東三河広域経済連合会全体会議/設楽ダム活用で意見交換
2026/05/27

中山間地の魅力を語る田村氏(新城市で)
25日に新城市内で開かれた東三河広域経済連合会の全体会議では、「奥三河に視点を置いた東三河の持続的発展」をテーマに意見交換が行われた。2034年度完成予定の設楽ダムをどう活用するかが話題の中心となり、「都市を支える中山間地を目指し、ダム建設とともに新しい地域づくりができれば」(奥三河ビジョンフォーラムの田村太一専務理事)といった展望が示された。
会場で発表した田村氏は、東三河広域連合が設楽ダム近くに整備する「山村都市交流拠点施設」について「ウェルビーイング(心身だけでなく社会的にも満たされた状態)の視点を取り入れてほしい」と提案した。

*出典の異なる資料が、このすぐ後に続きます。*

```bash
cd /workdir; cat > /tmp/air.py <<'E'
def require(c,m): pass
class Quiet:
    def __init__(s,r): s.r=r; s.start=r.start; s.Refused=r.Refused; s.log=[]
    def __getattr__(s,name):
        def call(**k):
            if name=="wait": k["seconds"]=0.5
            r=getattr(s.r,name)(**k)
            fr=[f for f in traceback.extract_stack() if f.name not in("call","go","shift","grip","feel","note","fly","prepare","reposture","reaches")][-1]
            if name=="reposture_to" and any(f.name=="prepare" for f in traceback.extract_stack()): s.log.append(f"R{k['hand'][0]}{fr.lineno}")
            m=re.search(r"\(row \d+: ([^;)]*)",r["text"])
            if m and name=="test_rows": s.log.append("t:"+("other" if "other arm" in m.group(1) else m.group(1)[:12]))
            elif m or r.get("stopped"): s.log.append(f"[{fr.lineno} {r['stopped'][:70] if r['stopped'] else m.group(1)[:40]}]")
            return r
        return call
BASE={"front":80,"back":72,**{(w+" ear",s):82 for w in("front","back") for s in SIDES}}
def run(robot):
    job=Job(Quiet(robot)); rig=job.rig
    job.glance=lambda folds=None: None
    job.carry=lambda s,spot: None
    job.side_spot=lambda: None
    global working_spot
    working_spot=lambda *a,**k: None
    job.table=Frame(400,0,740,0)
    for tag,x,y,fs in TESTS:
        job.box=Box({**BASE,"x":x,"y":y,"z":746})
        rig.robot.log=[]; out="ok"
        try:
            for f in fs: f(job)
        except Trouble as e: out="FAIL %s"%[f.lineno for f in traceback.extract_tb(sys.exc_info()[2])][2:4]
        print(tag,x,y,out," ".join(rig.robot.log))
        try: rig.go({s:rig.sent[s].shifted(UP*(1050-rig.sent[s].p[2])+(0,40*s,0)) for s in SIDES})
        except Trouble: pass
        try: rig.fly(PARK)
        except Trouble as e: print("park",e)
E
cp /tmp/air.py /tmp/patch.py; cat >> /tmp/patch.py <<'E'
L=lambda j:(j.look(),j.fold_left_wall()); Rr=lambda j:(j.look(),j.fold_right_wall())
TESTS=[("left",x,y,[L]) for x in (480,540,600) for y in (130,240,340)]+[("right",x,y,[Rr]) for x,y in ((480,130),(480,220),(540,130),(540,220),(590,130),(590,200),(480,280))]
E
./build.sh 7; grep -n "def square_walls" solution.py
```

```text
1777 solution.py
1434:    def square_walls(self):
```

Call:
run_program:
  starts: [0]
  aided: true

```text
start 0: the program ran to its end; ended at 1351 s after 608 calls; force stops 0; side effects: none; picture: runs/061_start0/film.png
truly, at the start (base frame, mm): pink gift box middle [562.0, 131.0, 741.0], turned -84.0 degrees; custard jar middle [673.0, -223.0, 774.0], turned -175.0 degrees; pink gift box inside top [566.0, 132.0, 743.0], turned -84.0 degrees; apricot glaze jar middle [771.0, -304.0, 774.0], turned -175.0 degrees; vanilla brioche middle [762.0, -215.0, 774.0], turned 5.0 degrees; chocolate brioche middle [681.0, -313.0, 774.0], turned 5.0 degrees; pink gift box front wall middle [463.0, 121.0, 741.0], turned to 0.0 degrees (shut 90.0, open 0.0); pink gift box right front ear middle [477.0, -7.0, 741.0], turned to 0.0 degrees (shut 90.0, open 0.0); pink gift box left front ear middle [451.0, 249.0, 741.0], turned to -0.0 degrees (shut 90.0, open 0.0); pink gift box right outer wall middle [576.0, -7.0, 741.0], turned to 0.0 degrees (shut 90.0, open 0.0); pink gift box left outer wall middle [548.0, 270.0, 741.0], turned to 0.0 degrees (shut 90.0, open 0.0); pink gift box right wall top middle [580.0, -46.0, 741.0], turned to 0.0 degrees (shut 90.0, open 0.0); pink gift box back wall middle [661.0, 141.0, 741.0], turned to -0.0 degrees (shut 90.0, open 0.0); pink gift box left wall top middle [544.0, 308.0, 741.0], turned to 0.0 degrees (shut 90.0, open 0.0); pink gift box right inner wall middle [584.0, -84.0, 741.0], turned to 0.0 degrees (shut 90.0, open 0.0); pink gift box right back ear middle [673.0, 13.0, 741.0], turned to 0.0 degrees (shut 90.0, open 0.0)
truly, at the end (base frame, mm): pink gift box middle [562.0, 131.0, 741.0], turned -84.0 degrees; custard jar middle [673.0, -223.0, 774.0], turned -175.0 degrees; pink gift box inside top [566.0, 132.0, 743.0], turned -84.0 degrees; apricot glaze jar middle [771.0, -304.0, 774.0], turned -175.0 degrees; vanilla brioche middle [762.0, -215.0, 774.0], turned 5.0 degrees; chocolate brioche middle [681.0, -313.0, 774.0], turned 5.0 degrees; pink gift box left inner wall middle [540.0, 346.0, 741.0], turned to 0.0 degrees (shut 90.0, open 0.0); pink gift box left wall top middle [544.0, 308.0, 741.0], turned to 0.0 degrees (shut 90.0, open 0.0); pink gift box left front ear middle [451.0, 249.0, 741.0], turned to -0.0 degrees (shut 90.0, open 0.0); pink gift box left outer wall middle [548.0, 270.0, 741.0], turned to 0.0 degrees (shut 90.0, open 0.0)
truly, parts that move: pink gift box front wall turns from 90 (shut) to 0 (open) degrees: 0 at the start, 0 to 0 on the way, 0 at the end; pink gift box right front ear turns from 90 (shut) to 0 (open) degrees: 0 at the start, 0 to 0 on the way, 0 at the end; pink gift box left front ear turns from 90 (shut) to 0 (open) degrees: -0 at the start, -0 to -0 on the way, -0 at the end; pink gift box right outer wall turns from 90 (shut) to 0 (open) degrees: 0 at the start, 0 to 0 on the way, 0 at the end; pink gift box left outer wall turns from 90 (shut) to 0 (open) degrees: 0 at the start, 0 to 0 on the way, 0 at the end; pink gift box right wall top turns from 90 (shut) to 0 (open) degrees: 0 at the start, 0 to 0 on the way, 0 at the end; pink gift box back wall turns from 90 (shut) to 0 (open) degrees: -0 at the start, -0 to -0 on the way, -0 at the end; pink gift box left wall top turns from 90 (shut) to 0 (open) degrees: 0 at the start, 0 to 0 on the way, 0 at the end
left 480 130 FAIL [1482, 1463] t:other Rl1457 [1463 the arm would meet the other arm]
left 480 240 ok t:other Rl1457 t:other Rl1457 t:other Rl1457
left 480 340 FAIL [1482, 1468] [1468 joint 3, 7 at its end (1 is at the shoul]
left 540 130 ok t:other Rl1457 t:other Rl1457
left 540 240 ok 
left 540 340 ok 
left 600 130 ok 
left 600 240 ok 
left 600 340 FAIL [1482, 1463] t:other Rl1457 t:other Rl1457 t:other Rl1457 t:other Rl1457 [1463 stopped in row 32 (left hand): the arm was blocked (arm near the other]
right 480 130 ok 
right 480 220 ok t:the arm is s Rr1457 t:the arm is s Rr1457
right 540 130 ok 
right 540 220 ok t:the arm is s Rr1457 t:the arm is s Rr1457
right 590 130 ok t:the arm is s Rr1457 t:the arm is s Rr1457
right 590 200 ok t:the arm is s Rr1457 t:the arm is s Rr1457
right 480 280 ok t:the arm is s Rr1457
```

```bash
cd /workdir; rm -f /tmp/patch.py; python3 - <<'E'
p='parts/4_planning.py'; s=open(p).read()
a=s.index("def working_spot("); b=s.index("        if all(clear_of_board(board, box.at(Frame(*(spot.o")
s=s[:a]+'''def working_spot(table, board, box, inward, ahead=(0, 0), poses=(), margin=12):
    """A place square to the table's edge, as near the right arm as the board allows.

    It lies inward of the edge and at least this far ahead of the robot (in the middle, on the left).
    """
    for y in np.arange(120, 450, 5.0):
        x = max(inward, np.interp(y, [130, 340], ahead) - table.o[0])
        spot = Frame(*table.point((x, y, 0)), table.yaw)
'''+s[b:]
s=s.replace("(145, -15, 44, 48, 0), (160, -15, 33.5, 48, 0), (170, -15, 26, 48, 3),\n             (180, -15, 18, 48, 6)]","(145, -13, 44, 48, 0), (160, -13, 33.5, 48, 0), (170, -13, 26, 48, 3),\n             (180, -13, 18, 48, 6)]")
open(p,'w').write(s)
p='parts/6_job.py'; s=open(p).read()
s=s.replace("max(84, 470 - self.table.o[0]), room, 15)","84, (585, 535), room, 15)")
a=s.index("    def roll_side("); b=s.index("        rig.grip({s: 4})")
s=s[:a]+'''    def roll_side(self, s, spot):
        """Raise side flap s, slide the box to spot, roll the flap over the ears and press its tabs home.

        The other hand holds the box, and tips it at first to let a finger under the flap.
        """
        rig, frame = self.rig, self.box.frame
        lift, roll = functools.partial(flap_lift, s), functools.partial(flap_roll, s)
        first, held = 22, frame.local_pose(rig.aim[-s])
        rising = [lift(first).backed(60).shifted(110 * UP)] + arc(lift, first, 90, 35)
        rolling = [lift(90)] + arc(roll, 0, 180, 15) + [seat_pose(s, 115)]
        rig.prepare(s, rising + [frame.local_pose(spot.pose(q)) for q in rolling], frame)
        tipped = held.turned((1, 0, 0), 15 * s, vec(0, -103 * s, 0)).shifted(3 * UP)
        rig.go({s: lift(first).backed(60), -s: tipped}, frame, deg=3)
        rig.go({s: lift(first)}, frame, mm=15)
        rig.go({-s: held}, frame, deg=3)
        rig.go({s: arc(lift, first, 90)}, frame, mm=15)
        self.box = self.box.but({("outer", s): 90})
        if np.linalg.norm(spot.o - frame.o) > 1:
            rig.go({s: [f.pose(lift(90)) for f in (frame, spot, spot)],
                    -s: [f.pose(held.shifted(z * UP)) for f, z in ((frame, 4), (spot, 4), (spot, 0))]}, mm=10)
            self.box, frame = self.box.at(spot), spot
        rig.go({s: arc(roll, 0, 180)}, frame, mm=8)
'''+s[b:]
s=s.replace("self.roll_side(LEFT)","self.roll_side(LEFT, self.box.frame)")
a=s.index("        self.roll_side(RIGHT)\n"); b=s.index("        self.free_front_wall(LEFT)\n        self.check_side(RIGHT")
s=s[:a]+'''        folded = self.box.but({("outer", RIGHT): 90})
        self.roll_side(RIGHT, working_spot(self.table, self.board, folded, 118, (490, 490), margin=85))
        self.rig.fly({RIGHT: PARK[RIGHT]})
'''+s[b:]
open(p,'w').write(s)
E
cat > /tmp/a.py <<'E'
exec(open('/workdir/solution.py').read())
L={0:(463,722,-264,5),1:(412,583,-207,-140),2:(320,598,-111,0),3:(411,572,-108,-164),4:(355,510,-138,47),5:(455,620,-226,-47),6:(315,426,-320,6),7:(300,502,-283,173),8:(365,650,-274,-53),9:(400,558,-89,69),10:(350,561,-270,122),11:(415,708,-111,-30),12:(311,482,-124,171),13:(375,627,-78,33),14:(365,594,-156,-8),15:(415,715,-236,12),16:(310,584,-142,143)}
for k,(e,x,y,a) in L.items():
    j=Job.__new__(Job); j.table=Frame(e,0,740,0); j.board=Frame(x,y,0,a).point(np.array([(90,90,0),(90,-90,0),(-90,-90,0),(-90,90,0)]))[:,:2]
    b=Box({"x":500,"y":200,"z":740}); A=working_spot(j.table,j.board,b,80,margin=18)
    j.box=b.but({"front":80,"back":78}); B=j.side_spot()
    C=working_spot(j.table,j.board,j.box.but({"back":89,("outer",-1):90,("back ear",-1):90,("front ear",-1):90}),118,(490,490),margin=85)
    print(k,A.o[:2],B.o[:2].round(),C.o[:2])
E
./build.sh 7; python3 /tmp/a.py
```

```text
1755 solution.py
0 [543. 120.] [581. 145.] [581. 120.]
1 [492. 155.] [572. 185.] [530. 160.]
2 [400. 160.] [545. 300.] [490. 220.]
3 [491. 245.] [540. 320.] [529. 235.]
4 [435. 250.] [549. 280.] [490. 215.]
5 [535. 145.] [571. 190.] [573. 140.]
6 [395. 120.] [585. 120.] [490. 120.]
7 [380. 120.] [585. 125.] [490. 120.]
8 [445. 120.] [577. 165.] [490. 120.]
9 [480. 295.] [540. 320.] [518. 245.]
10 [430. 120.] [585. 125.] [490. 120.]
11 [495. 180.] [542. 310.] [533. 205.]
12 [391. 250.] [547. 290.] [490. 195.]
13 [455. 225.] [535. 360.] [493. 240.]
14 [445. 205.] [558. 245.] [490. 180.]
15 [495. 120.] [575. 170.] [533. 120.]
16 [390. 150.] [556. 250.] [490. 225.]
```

都市部の企業にとって従業員のウェルビーイング実現が課題となる中、中山間地はワーケーションや社会貢献活動の場として魅力があると指摘。企業の利用を促す計画づくりを求めるとともに、「中山間地で暮らすことの価値を広めていくことが大事だ」と述べた。
国土交通省設楽ダム工事事務所の舘井恵所長は、ダム事業の進捗(しんちょく)状況を紹介した。全国的にも規模の大きい工事だとして、設楽町観光協会と連携した見学ツアーなどの計画を明らかにした。
蒲郡商工会議所や田原市商工会の幹部からは、4月まで続いた渇水でダムの必要性を再認識したという意見や、東三河の観光スポットとしてダムを活用する重要性が語られた。
また、新城市出身の大学生で起業家の片桐萌絵さんも発表を行い、民俗芸能の振興と地域活性化を両立しようという自身の事業を説明した。
東三河広域経済連合会は、三つの商工会議所と11商工会で構成する。この日は今年度1回目の全体会議で、市町村長や副知事が同席した。